O tal do Efeito Matilda é um termo sociológico que define a dificuldade que as mulheres em geral têm pra se dar crédito. Sabe quando alguém diz que você tá bonita e você diz: ai meu, é nada, tô mó gorda. Ou quando você tem medo de comemorar uma conquista porque aquilo pode ferir o ego do coleguinha? Ou quando você abandona um projeto criativo porque ele não tá perfeito? Então, esse tipo de comportamento te coloca lá pra trás na hora de vender seu trabalho. Talvez até mesmo na hora de criar.

O que eu mais gostei dessa aula é que desde o começo a professora deixou bem claro que a solução não é anular a sua feminilidade e se comportar como um homem. Ao contrário, é entender o jogo que já foi criado e no qual a gente automaticamente se insere, e se impor, sem perder nossa sensibilidade.

Outro conceito que eu nunca tinha ouvido falar mas que me soou familiar, foi o da “mente andrógina”. São pessoas que aceitam seu próprio gênero, mas são capazes de enxergar o ponto de vista de outro gênero. Uma mulher que consegue em certas situações, pensar como homem. Um homem que em certas situações, consegue pensar como mulher. Não tem a ver com ser gay ou hétero, ser cis ou trans. Tem a ver com comportamento, com ponto de vista, com a capacidade de se colocar no lugar do outro. Ser sensível e forte. Ser competitivo com delicadeza. Navegar pelo que não te é familiar. Somos criados pra não ter a mente andrógina porque senão você é bicha ou sapatão. Somos criados pra endurecer as regras, impor limites, pra ter um medo terrível de atravessar linhas tênues. E isso fode o mundo. Pela primeira vez em muito tempo senti uma certa esperança nessa questão da guerra dos sexos. A mente andrógina é o antídoto secreto.

Essa aula também me fez repensar muita coisa da minha vida. Meus relacionamentos, minhas escolhas profissionais, minha infância. Vi que tenho um medo imenso de competir. Em algumas áreas mais, em outras menos. Mas minha busca por conforto  vem daí e por muito tempo me oprimiu e me estagnou numa constante acomodação, preguiça, e lentidão.
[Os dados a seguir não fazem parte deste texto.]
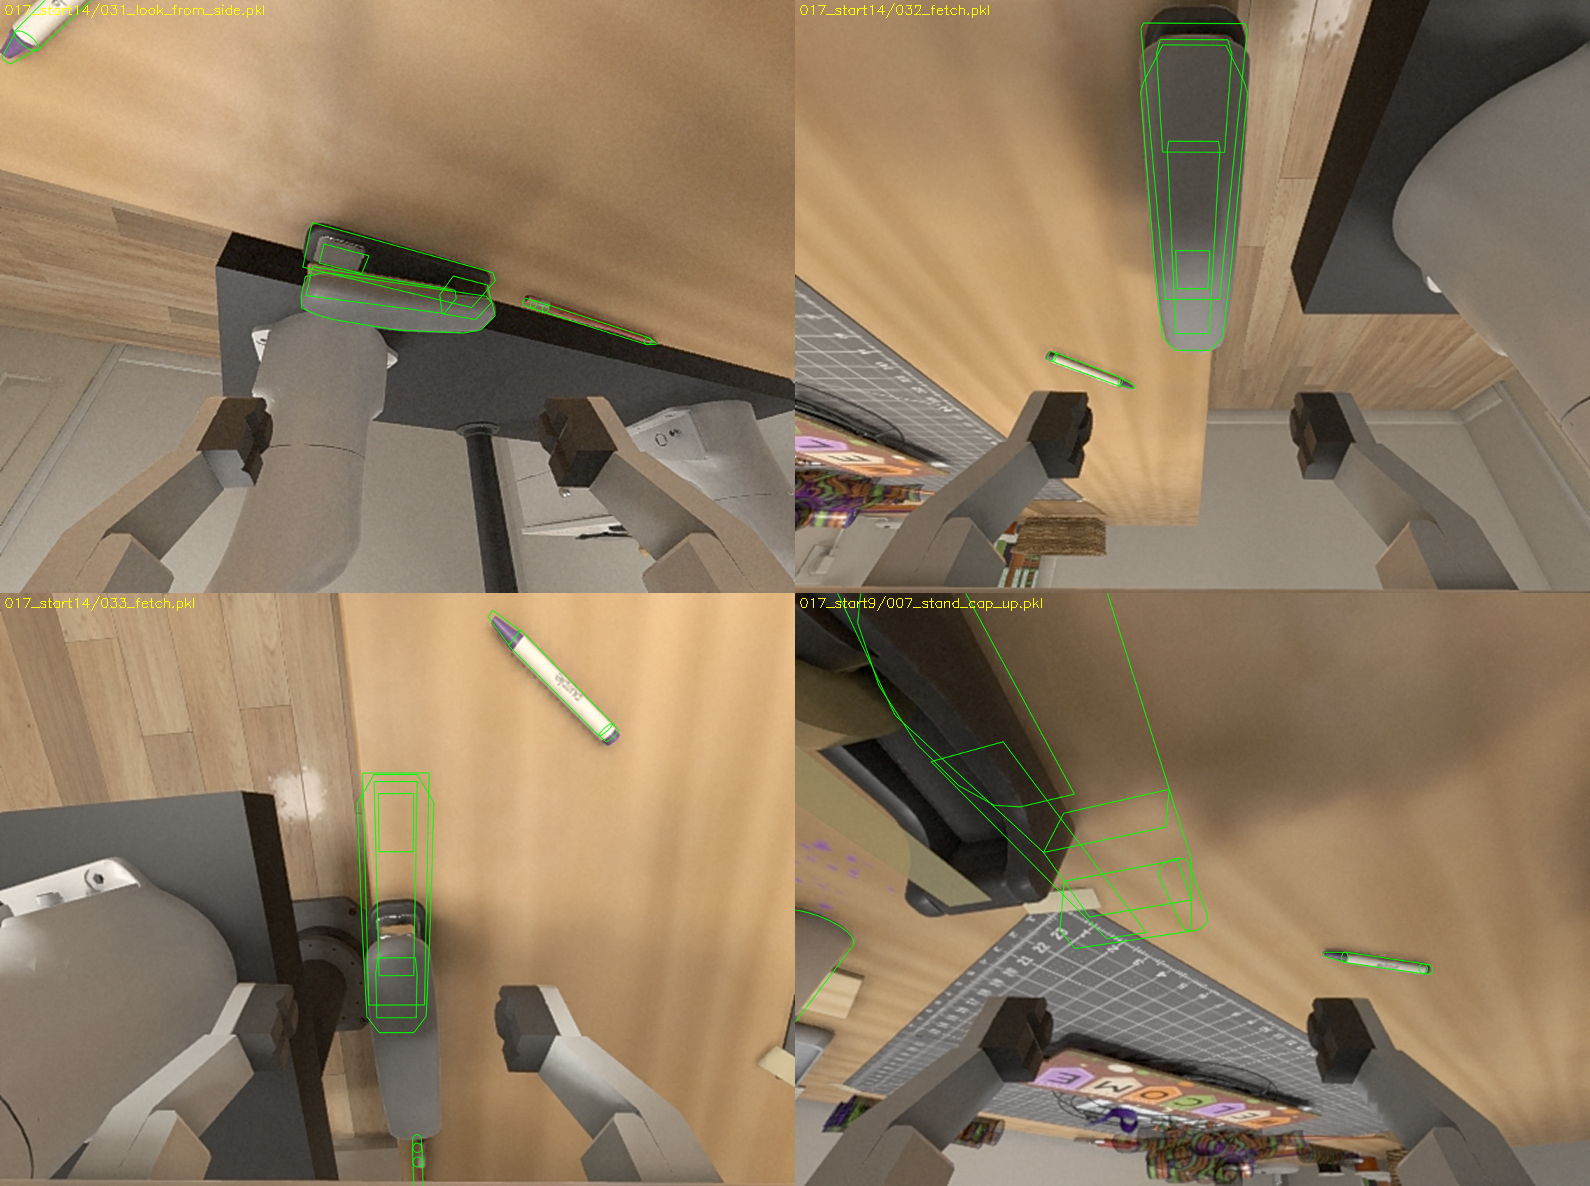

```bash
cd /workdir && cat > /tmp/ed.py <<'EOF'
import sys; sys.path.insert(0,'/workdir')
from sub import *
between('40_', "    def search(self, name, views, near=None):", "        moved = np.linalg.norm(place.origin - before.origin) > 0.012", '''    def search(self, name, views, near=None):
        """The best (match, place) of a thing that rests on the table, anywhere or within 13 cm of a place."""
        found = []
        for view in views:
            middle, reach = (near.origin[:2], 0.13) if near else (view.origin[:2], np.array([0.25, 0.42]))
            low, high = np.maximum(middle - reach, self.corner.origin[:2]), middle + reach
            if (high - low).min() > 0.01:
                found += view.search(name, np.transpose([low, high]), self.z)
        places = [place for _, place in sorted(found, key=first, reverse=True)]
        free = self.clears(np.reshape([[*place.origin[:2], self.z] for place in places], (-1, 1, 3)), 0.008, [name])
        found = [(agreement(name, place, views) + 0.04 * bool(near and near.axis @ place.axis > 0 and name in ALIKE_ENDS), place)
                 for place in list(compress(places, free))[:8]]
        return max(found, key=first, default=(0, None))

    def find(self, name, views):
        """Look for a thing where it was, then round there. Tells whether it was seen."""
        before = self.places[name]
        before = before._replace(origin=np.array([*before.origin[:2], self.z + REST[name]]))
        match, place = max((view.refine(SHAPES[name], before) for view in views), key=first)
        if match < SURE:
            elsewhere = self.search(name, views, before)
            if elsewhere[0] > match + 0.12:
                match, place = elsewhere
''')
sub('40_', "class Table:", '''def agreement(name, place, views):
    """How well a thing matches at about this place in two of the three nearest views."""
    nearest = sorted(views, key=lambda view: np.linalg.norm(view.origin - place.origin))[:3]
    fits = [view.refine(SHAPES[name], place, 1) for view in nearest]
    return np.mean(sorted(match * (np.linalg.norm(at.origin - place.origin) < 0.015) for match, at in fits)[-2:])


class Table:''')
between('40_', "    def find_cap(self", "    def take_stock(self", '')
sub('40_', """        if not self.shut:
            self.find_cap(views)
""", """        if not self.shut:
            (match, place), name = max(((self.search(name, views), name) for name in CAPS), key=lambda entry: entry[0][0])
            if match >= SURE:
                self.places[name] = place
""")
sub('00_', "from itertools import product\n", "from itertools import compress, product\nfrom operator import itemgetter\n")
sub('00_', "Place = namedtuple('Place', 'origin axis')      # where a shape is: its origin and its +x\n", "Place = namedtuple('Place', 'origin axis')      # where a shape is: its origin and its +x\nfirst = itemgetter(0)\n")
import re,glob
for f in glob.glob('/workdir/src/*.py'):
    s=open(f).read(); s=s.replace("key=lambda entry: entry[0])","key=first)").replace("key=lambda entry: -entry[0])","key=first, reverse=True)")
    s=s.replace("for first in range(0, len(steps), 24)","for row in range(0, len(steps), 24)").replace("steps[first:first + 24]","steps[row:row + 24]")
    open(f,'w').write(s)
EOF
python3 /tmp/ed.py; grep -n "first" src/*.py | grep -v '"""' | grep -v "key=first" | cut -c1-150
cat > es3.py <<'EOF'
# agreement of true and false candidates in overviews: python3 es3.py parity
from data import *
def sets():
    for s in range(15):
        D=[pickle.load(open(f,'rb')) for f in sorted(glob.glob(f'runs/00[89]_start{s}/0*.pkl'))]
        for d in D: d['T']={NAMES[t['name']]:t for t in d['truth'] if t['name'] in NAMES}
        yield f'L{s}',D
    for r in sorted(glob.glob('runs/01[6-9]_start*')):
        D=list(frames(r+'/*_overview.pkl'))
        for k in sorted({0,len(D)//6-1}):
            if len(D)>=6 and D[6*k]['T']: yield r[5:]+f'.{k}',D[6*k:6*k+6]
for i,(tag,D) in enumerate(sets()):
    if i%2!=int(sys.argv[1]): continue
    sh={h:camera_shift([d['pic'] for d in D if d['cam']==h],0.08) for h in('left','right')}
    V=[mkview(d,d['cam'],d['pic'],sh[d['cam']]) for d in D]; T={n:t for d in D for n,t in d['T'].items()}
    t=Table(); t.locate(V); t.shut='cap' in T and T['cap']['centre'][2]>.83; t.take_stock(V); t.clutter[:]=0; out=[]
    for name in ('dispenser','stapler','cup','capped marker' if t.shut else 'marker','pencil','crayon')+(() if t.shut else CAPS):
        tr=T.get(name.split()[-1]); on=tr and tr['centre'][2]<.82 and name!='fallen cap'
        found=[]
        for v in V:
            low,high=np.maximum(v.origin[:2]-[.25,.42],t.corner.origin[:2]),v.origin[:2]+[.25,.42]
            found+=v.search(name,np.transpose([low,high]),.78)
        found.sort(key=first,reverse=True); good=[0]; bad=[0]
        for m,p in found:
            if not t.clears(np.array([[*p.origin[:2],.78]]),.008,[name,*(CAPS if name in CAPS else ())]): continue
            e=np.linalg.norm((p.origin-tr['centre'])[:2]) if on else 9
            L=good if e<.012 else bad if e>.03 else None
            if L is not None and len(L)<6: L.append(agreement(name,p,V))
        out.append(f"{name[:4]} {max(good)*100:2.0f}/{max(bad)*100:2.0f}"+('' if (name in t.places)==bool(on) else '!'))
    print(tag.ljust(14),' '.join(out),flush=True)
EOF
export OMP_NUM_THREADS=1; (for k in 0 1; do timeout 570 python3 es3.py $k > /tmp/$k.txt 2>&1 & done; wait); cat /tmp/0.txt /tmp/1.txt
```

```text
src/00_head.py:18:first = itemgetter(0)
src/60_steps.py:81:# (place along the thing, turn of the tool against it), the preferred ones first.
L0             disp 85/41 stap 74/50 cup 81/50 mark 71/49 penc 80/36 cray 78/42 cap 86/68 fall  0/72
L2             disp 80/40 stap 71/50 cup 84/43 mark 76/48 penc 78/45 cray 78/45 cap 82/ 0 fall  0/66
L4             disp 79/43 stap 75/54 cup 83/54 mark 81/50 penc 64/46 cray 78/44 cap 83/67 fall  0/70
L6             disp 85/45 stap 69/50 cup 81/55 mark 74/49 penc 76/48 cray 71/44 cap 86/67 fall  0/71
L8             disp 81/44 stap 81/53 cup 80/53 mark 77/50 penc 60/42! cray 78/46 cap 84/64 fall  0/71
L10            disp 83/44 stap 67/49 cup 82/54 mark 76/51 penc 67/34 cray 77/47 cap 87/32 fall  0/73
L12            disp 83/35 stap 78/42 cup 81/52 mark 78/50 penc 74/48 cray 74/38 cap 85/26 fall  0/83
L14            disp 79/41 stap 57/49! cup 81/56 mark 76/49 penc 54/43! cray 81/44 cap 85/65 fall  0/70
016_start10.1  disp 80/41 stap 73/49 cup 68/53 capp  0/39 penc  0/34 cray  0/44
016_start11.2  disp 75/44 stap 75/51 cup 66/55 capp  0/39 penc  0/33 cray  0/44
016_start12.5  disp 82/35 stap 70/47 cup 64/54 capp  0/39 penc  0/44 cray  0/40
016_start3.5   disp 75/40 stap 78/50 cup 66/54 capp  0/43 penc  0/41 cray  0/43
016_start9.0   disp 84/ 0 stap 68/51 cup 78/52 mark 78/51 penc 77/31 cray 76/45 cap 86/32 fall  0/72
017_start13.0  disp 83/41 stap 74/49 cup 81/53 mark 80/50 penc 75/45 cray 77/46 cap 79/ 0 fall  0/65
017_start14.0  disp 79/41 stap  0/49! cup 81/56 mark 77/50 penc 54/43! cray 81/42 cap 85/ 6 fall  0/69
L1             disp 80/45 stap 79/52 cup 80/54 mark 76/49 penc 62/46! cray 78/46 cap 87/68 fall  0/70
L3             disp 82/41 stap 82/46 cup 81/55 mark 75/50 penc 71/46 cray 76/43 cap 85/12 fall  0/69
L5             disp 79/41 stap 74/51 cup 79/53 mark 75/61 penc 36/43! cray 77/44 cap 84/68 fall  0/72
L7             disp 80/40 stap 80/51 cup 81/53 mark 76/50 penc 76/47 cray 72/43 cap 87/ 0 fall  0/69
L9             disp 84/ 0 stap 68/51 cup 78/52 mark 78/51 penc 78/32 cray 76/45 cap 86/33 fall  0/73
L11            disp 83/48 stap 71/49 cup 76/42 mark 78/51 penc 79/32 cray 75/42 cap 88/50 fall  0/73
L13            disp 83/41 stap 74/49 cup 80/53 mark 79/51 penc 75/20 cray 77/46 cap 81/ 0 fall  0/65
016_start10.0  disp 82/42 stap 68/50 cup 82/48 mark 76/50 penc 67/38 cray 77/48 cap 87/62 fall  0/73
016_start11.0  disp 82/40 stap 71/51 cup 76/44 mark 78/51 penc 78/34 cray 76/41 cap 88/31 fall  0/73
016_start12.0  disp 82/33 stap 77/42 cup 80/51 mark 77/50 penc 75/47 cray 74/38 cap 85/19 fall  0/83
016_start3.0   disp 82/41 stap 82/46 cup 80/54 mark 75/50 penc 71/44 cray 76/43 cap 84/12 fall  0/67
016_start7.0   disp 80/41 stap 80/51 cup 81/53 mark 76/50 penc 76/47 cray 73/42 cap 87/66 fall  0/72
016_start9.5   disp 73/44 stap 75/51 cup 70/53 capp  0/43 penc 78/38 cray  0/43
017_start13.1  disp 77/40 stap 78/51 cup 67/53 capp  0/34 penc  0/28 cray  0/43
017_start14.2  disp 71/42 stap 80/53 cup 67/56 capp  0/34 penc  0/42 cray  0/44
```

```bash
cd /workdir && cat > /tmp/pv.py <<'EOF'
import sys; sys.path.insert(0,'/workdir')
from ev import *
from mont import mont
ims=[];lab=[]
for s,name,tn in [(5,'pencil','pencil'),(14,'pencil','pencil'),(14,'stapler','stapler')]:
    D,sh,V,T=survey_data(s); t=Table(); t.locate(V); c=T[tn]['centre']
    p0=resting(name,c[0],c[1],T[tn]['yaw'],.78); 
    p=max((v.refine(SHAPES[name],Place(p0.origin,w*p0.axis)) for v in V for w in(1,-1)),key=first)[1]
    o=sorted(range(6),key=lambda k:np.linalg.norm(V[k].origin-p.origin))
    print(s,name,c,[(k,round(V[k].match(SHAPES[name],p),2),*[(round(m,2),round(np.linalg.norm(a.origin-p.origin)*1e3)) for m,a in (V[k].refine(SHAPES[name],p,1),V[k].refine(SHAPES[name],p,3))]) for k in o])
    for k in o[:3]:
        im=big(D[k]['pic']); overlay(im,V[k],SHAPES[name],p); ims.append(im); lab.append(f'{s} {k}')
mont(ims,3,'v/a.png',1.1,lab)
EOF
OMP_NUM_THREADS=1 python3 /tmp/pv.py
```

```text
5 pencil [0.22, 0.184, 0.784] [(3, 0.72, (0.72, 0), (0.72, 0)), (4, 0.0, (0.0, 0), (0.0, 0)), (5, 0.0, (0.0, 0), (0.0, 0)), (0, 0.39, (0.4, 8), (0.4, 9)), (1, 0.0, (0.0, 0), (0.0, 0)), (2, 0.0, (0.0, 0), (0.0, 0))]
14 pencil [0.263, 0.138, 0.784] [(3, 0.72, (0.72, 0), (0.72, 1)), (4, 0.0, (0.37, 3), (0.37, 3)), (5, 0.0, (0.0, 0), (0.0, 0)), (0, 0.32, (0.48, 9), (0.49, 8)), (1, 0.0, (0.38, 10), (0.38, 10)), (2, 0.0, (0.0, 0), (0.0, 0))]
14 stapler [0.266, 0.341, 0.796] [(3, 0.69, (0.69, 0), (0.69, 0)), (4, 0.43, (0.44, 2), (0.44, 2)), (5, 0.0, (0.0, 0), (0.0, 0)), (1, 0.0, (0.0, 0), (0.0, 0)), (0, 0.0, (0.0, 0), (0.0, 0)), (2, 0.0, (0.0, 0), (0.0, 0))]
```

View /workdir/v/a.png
Medo de falhar, de não ser  perfeita, de ser muito diferente, medo do que vão dizer.  Tenho um Charlie Brown dentro de mim tentando chutar a bola de futebol americano, e caindo com a bunda no chão, toda vez. Mas olha, honestamente, eu tô tentando ser melhor. Honestamente.

Mais uma vez, meu review de uma aula virou um tratado filosófico sobre a vida. Não consigo mais explicar as coisas de maneira institucional. E poucas pessoas têm ideia do avanço que isso representa pra mim. A todos os outros, reitero: é um grande avanço. E aviso: há mais de onde este veio.

Fazendo os networkings

Desde que eu cheguei em Los Angeles todo mundo vive falando sobre a importância do networking. Tem que fazer networking, tem que conhecer pessoas, tem que se interessar, tem que tratar todo mundo bem porque o cara que recolhe seu prato no restaurante pode um dia virar o seu chefe nessa roda gigante maluca chamada Hollywood. Um saco. Já tenho uma tendência natural pra misantropia. Imagina ser OBRIGADA a interagir com as pessoas, Deus.

MAS EIS QUE fiz um network bonitinho? Orgulho de mim. Foi numa aula. O professor trouxe um guest speaker que é executivo da área de Development de uma produtora muito bacana chamada Bold Films. Eles fizeram Whiplash, Nightcrawler, Driver entre outros. Ele começou a explicar como funcionava uma produtora independente que está mais interessada em descobrir novos talentos, incentivar histórias inovadoras com pontos de vista originais, e não em produzir mais um episódio de uma trilogia gigolesca. E o mais legal, eles conseguem lucrar apostando nesses pequenos filmes.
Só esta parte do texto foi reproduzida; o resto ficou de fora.